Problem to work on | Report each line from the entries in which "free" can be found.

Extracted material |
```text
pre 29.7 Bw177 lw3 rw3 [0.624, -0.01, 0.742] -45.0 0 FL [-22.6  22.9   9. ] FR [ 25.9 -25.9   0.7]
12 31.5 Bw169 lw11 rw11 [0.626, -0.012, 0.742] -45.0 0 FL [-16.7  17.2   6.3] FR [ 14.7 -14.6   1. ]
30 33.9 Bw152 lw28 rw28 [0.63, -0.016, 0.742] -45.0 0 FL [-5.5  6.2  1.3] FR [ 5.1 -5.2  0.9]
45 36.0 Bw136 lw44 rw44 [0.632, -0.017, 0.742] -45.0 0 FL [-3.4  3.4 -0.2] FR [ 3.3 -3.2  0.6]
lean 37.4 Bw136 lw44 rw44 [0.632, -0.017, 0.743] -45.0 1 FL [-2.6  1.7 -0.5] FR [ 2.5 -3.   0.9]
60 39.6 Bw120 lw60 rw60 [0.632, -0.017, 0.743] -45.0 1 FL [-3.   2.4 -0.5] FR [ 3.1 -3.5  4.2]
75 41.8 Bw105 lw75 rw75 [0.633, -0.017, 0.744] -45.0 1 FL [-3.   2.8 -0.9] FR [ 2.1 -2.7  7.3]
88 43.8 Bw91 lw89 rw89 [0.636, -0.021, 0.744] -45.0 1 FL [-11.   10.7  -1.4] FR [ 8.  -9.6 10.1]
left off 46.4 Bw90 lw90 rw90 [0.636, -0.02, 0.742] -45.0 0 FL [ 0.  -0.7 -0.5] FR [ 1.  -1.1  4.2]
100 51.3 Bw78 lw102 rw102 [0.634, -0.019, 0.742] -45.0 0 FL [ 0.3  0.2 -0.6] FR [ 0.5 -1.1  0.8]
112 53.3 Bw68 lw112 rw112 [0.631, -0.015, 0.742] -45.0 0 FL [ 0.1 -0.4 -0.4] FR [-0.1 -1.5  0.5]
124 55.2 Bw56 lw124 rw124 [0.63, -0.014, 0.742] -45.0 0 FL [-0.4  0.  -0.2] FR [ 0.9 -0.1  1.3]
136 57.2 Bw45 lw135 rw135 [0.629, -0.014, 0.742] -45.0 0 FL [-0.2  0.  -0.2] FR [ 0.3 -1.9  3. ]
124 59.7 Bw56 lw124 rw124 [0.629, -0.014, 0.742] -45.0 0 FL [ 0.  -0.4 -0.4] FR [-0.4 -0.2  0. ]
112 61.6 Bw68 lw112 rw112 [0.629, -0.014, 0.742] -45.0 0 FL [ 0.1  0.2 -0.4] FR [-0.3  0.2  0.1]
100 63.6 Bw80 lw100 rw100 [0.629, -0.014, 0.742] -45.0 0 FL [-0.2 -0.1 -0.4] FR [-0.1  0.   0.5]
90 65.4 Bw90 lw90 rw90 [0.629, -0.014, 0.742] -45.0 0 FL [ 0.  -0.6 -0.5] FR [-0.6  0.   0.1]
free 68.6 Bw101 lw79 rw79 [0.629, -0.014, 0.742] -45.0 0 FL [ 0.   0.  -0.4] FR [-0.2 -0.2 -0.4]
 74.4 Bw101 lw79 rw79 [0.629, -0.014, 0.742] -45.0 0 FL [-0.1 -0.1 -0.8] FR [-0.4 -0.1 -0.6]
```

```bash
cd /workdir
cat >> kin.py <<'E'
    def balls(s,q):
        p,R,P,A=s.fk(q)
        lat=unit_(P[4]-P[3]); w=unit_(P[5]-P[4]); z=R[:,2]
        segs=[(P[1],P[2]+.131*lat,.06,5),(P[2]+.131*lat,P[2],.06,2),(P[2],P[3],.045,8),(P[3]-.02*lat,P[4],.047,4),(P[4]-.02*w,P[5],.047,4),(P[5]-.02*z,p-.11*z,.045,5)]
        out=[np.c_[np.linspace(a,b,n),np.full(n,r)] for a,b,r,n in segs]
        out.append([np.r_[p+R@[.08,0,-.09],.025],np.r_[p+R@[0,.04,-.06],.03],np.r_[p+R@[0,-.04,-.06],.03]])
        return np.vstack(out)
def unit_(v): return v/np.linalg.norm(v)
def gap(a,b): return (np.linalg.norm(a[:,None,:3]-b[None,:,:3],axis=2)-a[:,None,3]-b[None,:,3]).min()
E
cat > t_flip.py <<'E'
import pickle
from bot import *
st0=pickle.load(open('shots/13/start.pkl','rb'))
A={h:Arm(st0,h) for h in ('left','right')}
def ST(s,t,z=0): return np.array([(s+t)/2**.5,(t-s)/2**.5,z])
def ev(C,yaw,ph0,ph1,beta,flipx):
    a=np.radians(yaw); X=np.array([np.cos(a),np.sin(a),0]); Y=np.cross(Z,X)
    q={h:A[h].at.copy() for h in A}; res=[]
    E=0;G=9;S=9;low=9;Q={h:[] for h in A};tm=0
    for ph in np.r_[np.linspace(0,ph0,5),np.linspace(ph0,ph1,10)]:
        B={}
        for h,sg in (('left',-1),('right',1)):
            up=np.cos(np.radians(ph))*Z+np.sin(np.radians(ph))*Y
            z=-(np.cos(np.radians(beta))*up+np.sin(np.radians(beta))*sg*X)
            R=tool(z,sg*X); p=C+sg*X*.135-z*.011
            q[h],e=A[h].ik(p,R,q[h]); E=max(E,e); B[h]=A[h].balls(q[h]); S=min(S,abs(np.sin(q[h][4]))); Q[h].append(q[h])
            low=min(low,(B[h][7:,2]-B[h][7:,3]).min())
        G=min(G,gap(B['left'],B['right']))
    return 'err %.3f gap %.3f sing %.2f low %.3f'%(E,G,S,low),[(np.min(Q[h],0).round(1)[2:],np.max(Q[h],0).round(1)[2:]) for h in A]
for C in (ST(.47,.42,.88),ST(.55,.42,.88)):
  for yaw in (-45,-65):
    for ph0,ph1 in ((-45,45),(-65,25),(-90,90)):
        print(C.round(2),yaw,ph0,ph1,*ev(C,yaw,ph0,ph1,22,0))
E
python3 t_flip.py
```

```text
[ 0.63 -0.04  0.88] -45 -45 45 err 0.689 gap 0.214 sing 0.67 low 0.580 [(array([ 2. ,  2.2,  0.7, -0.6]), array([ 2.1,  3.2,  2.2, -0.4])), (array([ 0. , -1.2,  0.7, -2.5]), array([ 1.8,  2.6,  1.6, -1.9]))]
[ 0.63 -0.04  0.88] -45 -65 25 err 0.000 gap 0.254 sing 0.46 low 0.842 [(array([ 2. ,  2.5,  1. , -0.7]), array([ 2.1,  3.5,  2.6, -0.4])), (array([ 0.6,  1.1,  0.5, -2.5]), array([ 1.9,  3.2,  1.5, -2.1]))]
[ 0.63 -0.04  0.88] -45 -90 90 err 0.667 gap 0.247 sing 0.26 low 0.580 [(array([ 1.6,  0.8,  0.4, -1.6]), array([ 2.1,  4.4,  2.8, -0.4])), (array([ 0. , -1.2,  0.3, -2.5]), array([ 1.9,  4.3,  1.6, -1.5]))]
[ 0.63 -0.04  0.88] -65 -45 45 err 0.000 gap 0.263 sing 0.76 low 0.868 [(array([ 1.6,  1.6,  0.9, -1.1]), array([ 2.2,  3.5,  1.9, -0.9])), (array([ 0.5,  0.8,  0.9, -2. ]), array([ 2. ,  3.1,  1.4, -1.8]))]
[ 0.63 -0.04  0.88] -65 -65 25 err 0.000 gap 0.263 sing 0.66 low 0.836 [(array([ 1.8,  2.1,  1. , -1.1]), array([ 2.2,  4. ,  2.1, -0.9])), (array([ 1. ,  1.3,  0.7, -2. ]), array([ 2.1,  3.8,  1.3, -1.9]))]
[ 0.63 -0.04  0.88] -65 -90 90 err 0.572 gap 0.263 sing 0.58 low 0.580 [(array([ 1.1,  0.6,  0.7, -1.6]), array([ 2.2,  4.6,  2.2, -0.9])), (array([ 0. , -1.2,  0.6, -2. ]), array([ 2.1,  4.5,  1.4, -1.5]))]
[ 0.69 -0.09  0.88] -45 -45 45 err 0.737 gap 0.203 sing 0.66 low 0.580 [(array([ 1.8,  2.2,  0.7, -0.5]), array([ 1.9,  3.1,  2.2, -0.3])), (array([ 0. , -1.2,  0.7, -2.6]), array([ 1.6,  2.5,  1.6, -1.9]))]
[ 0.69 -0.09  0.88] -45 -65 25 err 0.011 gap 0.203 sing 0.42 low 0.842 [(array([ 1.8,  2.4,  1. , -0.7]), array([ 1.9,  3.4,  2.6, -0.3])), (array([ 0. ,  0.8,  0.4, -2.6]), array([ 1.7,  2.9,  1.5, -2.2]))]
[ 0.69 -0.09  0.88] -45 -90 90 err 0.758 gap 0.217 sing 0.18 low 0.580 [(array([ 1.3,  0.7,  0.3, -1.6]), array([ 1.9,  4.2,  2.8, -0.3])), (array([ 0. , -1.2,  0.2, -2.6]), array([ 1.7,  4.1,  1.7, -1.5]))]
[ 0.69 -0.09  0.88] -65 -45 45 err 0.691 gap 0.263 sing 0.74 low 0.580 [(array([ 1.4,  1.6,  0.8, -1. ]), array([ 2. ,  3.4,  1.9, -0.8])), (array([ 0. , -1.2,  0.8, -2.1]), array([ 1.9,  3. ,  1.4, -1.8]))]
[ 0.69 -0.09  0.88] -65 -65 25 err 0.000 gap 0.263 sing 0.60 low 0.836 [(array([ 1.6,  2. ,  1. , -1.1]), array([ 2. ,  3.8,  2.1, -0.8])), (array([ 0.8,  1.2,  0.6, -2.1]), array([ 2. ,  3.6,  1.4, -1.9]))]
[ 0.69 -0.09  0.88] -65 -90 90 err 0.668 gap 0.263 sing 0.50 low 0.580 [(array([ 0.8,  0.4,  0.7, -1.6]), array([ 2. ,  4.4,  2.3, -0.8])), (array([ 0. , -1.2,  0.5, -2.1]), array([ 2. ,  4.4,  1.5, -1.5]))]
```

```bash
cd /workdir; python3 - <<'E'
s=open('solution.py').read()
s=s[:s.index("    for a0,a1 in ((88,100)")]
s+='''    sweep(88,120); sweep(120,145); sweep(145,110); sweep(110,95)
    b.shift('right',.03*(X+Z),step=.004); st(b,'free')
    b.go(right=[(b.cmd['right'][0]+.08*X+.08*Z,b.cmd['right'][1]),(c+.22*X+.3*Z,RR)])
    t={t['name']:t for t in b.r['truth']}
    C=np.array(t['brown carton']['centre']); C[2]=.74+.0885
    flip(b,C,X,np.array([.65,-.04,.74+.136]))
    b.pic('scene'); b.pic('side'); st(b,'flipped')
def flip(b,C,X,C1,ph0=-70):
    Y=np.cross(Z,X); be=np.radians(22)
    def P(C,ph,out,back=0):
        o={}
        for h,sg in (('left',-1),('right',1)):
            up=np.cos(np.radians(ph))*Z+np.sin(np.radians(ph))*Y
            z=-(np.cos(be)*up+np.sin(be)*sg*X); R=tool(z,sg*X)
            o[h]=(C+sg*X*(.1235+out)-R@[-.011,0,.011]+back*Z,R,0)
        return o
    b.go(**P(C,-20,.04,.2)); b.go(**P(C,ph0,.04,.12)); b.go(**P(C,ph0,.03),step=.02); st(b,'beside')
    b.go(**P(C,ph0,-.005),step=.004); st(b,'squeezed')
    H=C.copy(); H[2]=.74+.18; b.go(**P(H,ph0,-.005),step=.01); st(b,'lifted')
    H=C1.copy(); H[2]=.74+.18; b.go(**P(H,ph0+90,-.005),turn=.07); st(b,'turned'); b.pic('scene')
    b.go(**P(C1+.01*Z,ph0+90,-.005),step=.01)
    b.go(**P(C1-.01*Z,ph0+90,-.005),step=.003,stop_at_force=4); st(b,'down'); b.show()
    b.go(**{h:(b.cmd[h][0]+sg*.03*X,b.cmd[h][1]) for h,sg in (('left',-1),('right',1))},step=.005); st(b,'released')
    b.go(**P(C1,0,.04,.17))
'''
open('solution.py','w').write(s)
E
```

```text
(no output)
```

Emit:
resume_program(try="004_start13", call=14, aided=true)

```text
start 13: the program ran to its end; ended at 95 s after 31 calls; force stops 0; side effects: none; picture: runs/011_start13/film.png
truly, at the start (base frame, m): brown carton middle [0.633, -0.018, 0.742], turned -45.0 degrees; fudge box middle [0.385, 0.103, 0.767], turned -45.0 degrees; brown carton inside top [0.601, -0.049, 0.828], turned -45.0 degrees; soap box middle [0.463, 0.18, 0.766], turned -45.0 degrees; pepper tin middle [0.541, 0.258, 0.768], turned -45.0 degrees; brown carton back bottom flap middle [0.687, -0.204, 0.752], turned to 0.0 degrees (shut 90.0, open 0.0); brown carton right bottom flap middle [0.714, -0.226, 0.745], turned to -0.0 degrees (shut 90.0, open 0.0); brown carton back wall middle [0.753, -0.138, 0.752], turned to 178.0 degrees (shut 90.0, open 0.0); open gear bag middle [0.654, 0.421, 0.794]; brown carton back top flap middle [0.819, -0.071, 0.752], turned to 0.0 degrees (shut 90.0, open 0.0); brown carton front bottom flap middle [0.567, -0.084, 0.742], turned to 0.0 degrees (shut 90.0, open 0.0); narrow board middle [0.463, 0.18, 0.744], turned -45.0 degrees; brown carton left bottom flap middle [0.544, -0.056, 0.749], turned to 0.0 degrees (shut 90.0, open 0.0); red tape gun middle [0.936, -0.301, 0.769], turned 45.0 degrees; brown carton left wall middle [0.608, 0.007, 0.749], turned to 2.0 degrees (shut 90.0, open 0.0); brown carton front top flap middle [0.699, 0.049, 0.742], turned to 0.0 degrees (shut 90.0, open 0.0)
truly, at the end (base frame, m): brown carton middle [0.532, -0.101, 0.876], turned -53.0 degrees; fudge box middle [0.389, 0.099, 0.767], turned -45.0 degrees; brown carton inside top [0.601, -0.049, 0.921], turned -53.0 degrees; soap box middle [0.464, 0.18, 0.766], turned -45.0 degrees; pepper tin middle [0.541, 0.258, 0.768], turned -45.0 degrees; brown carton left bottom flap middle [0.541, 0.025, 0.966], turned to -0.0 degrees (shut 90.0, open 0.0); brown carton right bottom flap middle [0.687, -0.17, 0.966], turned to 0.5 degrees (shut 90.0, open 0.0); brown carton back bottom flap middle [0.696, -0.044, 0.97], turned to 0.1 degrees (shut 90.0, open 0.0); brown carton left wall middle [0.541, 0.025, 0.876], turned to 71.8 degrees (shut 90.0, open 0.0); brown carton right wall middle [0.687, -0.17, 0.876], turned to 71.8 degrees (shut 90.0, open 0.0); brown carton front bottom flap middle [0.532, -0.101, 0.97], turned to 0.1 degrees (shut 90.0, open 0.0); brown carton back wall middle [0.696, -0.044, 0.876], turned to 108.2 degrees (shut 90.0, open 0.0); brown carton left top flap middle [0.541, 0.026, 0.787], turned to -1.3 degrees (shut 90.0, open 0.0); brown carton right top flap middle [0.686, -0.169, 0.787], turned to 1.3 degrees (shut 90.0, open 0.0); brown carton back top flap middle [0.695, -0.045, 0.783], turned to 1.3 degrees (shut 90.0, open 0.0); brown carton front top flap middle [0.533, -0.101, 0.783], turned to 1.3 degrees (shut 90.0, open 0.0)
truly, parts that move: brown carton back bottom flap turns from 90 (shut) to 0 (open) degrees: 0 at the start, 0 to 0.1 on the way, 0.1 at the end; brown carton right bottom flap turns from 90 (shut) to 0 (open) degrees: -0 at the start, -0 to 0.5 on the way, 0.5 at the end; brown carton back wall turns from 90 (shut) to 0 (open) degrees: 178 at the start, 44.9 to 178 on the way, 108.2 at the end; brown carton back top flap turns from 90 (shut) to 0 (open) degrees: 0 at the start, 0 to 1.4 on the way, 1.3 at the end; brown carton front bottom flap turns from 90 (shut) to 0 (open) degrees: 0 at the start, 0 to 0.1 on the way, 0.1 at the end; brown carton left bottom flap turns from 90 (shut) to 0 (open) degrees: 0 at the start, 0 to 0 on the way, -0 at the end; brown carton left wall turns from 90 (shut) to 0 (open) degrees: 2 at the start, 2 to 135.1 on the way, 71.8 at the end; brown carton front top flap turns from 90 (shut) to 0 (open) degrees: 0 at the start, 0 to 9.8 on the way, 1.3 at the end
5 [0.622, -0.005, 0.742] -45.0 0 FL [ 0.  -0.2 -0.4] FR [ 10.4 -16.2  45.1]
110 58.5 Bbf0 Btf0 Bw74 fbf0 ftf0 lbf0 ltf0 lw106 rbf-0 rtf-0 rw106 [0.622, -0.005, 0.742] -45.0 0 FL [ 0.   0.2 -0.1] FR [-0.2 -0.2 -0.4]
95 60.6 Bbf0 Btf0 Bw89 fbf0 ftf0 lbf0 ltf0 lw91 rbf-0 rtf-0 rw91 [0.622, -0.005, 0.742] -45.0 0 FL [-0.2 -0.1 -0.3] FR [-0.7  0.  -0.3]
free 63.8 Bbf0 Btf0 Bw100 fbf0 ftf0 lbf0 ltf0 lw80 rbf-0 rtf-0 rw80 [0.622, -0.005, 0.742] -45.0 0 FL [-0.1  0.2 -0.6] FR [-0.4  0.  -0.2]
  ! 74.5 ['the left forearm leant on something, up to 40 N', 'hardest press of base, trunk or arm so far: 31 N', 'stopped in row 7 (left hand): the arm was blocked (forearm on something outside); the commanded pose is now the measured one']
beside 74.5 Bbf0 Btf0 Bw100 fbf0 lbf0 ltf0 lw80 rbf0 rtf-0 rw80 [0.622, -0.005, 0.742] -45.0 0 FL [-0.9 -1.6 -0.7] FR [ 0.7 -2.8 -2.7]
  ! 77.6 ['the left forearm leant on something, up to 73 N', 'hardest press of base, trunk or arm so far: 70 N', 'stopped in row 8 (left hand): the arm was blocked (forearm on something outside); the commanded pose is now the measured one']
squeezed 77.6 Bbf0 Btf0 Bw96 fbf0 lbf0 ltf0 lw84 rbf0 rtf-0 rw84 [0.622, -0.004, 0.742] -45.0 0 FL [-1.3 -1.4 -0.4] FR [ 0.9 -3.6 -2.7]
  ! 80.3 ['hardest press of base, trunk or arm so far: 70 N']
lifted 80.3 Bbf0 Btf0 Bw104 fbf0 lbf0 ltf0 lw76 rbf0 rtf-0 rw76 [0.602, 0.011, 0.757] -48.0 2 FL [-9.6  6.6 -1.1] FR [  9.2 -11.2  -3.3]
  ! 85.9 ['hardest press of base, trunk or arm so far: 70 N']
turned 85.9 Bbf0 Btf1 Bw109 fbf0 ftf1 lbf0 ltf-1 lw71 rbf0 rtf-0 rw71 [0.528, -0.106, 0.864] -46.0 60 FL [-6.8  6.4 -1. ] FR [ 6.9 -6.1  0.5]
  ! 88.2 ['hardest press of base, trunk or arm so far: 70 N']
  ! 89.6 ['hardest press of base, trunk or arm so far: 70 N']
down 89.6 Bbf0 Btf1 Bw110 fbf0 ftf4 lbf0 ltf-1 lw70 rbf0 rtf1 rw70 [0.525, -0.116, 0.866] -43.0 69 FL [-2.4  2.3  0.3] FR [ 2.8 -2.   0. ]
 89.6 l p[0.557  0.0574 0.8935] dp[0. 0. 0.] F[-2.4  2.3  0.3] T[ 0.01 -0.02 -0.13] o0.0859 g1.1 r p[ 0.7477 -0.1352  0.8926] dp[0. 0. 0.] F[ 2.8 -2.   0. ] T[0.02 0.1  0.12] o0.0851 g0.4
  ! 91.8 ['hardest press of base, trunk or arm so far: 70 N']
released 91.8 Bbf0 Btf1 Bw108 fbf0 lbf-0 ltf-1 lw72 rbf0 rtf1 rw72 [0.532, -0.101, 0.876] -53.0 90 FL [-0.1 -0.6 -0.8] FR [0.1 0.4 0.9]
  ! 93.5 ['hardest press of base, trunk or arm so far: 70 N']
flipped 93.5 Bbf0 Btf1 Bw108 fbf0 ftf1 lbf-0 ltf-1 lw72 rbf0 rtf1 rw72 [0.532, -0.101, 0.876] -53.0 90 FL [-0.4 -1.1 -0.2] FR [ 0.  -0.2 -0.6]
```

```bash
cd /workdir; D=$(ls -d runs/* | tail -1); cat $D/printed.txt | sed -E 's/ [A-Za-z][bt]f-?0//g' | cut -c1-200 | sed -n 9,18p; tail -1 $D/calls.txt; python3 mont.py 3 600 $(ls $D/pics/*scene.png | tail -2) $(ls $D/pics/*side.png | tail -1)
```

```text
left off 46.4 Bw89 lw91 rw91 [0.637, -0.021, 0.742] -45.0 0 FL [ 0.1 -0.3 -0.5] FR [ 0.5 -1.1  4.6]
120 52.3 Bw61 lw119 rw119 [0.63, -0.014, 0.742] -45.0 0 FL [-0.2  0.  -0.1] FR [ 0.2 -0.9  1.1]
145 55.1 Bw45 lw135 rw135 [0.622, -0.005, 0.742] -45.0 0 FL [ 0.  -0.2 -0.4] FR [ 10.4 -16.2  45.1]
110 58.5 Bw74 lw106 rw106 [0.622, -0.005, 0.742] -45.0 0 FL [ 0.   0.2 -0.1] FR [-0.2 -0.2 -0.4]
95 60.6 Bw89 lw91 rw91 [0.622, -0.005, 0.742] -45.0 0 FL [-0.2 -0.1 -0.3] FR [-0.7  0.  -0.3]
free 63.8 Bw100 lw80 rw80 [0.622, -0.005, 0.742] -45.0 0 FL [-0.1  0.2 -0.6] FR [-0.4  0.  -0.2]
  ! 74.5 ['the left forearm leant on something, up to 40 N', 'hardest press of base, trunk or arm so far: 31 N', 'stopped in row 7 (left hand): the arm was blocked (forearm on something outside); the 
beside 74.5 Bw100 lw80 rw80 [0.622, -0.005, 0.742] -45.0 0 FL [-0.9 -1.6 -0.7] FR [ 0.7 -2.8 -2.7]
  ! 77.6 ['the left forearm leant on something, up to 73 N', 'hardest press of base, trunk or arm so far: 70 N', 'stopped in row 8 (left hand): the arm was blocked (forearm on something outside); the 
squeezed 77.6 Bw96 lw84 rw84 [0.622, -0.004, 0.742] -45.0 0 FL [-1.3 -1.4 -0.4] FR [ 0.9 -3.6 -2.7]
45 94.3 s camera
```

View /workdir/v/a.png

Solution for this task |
free 68.6 Bw101 lw79 rw79 [0.629, -0.014, 0.742] -45.0 0 FL [ 0.   0.  -0.4] FR [-0.2 -0.2 -0.4]
    b.shift('right',.03*(X+Z),step=.004); st(b,'free')
free 63.8 Bbf0 Btf0 Bw100 fbf0 ftf0 lbf0 ltf0 lw80 rbf-0 rtf-0 rw80 [0.622, -0.005, 0.742] -45.0 0 FL [-0.1  0.2 -0.6] FR [-0.4  0.  -0.2]
free 63.8 Bw100 lw80 rw80 [0.622, -0.005, 0.742] -45.0 0 FL [-0.1  0.2 -0.6] FR [-0.4  0.  -0.2]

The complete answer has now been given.